Афанасий и бровью не повел, невозмутимо ожидая, что же потребует от него старец. Был он в потасканной работной шубейке, надетой на сермягу, и ничем не отличался от монастырских трудников-доброхотов. Но игумен знал его особую цену.
— На промысел тяжкий тя хочу благословити, — помолчав и неотрывно глядя в спокойные, ясной голубизны глаза кормщика, продолжал Антоний, — в дальний, по тернию путь, зане дело неотложное. Поусердствуешь ли?
— Мой карбаско наготове, у примостков, — ответил несуесловный Афанасий.
— Внемли, сыне; утопни да вымырни, костьми ляг да воскресни, а дело поверши. И с умом и с оглядкой… О чем поведаю, то сам размысли, уверься, сим дух свой укрепи накрепко, понеже в клятва не верна без твердого духа. Но доброй воле должен поступите еси, клятвы же от тя не надобно — несть нужды.
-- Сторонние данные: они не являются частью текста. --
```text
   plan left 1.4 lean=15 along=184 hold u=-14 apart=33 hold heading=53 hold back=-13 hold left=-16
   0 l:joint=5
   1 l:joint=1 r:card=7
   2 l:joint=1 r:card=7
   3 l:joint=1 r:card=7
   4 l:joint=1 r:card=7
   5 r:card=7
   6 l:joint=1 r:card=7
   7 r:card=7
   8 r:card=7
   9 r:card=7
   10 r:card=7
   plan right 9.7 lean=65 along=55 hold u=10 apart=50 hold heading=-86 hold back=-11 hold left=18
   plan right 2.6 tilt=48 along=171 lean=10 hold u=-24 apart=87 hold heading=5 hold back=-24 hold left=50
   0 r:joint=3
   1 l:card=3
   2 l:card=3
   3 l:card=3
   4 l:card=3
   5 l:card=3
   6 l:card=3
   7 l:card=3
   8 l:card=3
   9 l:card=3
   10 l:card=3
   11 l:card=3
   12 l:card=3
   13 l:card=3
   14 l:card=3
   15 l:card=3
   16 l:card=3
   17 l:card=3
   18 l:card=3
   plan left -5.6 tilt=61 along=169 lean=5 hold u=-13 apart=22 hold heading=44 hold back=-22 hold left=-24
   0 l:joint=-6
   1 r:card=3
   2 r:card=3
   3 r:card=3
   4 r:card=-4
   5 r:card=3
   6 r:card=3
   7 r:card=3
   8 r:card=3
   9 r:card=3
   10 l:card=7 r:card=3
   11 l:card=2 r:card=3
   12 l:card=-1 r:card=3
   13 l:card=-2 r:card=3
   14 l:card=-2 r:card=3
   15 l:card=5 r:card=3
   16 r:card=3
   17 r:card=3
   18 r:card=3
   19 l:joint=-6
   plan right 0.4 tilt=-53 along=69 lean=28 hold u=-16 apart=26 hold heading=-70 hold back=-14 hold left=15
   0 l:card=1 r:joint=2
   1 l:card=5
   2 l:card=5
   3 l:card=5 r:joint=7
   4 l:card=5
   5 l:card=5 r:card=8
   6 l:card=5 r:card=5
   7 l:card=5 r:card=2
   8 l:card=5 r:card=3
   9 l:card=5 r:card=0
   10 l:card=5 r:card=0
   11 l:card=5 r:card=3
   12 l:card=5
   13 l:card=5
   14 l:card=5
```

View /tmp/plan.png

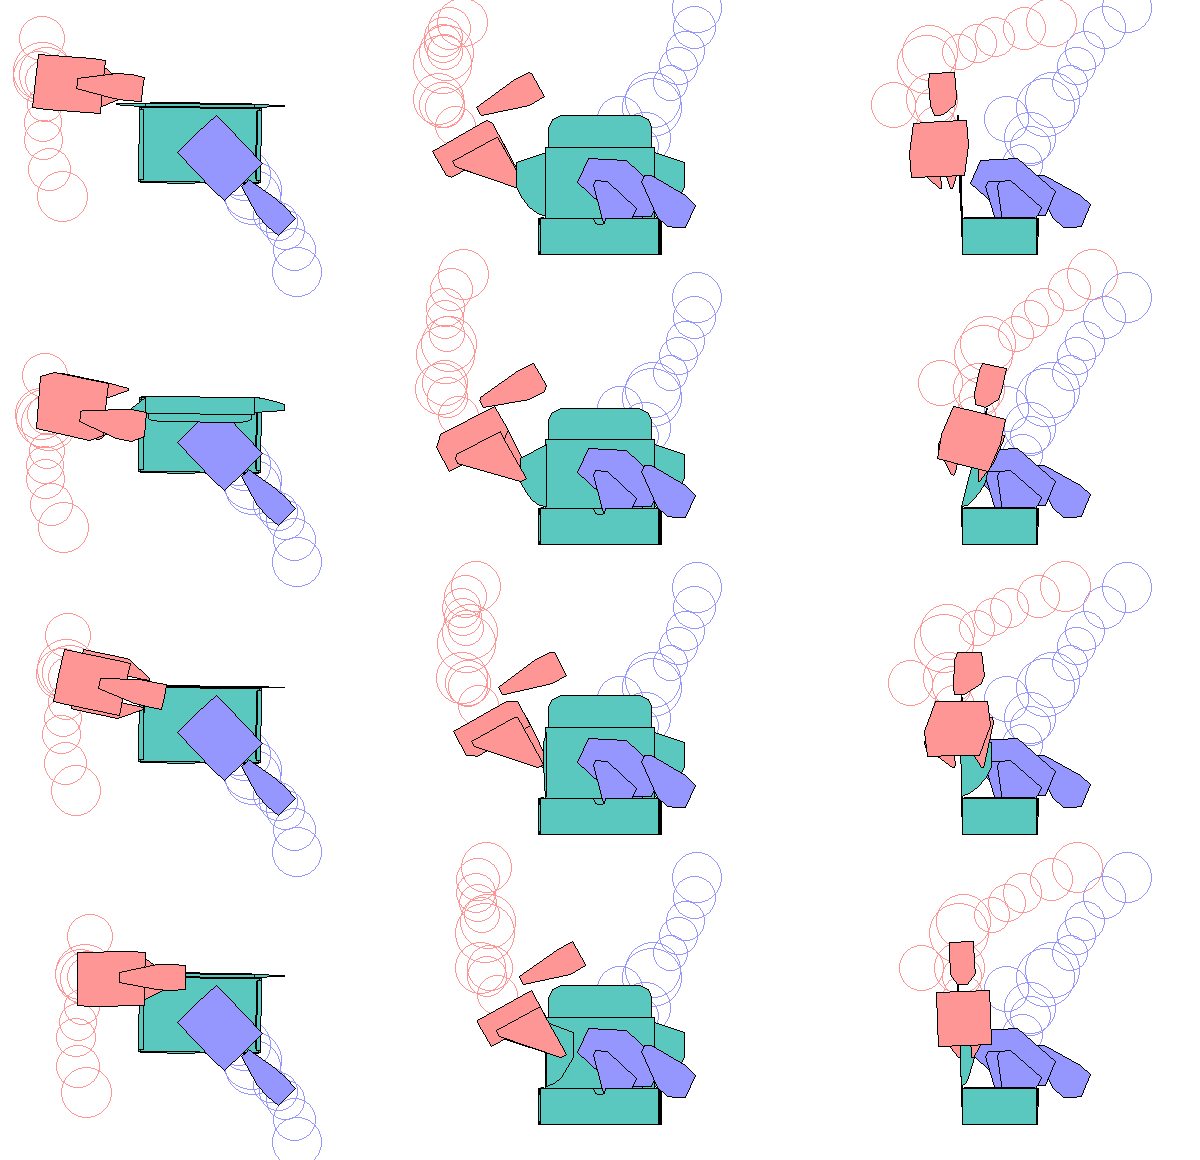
Нужды, верно, не было. Двадцать уж лет, как Афанасий на Соловках, — доподлинно прознан. Страшное несчастье постигло его в молодости: свейские налеты при осаде Колы дотла спалили его жилище вместе с женой и малым чадом. Подался он по обету в Соловецкий монастырь да и прижился тут, пытаясь избыть горе в усердных трудах: благо дел оказалось невпроворот — как раз возводились новые стены. Был Афанасий потомственным помором и потому сгодился кстати; многажды ходил на монастырских лодьях, свозил к Соловкам работный люд и припасы. Не сыщется места в Беломорье, куда бы он не захаживал, не сыщется на берегах и человека, кто бы не знал о его бесстрашии и надежности. В любую непогодь кормщик правил в голомень[4], словно сам был рожден там, сам был из тех валунов, что коргами вырастали из моря. Упорным воем проявил он себя по зиме в сшибках с дозорами Стюарта, возглавив мужиков-шишей. Такому ли не довериться, с такого ли брать зарок?
3
Корги и луды — выступающие из воды каменистые гряды и островки.
4
Открытое море.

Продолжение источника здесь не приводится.